Further north, in the Bueng Khong Long Non-hunting Area, Bueng Kan Province, northeastern Thailand, people harvest and eat the ripe wild fruits from March to September.

In Cambodia, the fleshy fruit is eaten, and in local medicine an infusion of the root is given to young mothers as a tonic.

The Bunong people of Mondulkiri Province, northeastern Cambodia, collect the wild fruits daily for food, and occasionally use the plant in their ethnomedicine to treat cough.

When establishing Wurfbainia villosa, "medical cardamom", plantations in Phongsaly Province, northern Laos, in an area where shifting cultivation is dominant, farmers avoid new fallow areas that have sun-loving fast-growing plants, as these affect the cardamom plants.
In fallow that is over five years old these short-lived species are replaced by long-lived species such as A. acidum, Alstonia scholaris and Albizia chinensis, which provide shade for the cardamom.

At the open air markets of Luang Prabang, north Laos, the leaves of this species are only sold alongside Russula mushrooms. They are regarded as a special herb to provide a sour element in the traditional soup made from the mushroom. The Russula mushrooms are usually sold as a mixture of species, including Russula alboareolata, Russula delica, Russula faustiana, Russula integra, Russula paludosa, Russula subfoetens, Russula virescens, and other species. The fruit are also sold, both sour (unripe) and sweet (ripe).

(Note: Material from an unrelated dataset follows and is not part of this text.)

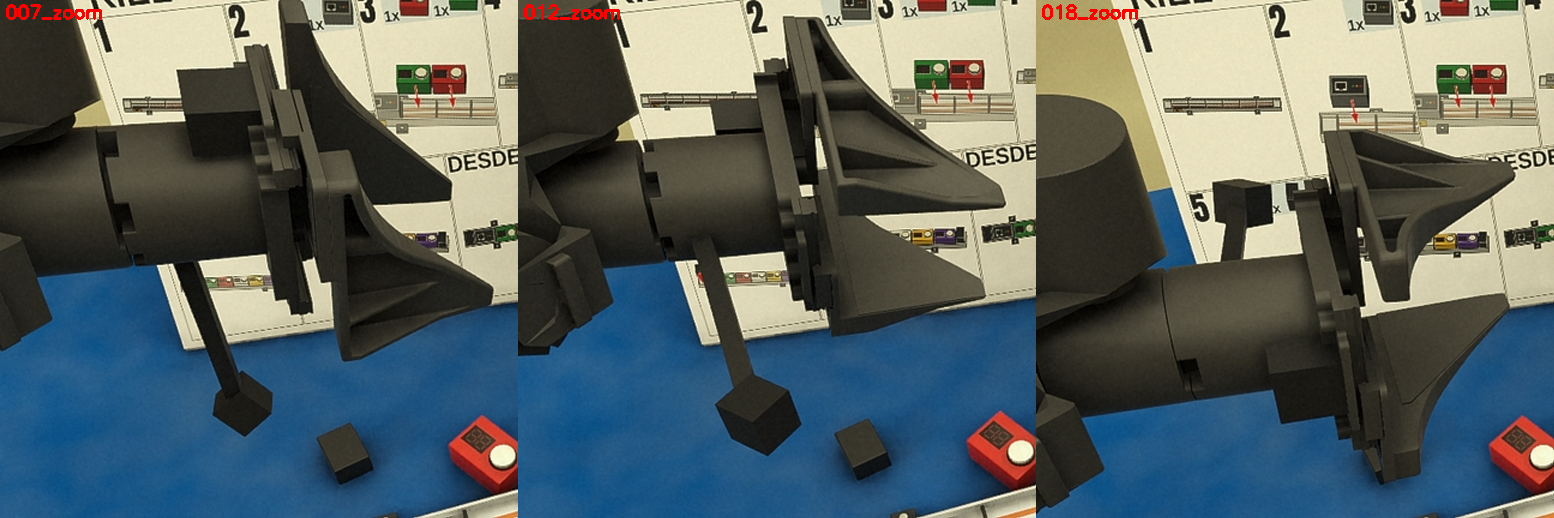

A variety of trees grow in rice fields in Champasak Province, southern Laos. Fruit trees, including this species, are common in fields.
This species provides fruit and medicine.
The Boro of Assam relish the mild sour leaves of this plant and combine it with fish or meat to make curries.
Amongst people who are known by the external designation of Loi in the Thoubal district of Manipur, northeast India, the plant is used in their traditional ethnomedicine to treat diabetes.

In the Cooch Behar district of West Bengal, northeast India, the ripe fruit of the wild plant are eaten by children.

The young tender leaves of the plant are gathered by "Tribal" and other rural people of Odisha, south India, to be eaten as vegetables, as are a large range of other wild plants.
They are fried if oil is available, otherwise boiled with salt, and then served as a side-item with rice.

The ripe fruit are eaten by the Tharu people living in Dudhwa National Park, Uttar Pradesh, northwest India (on the Nepal border).

The plant is cited as an agricultural species in Nepal.

==History==
The species was named in 1788 by the Swiss chemist, botanist and entomologist Anders Jahan Retzius (1742–1821). He influenced a number of scientists in both his family and students. The description of the taxa was published in his work Observationes Botanicae.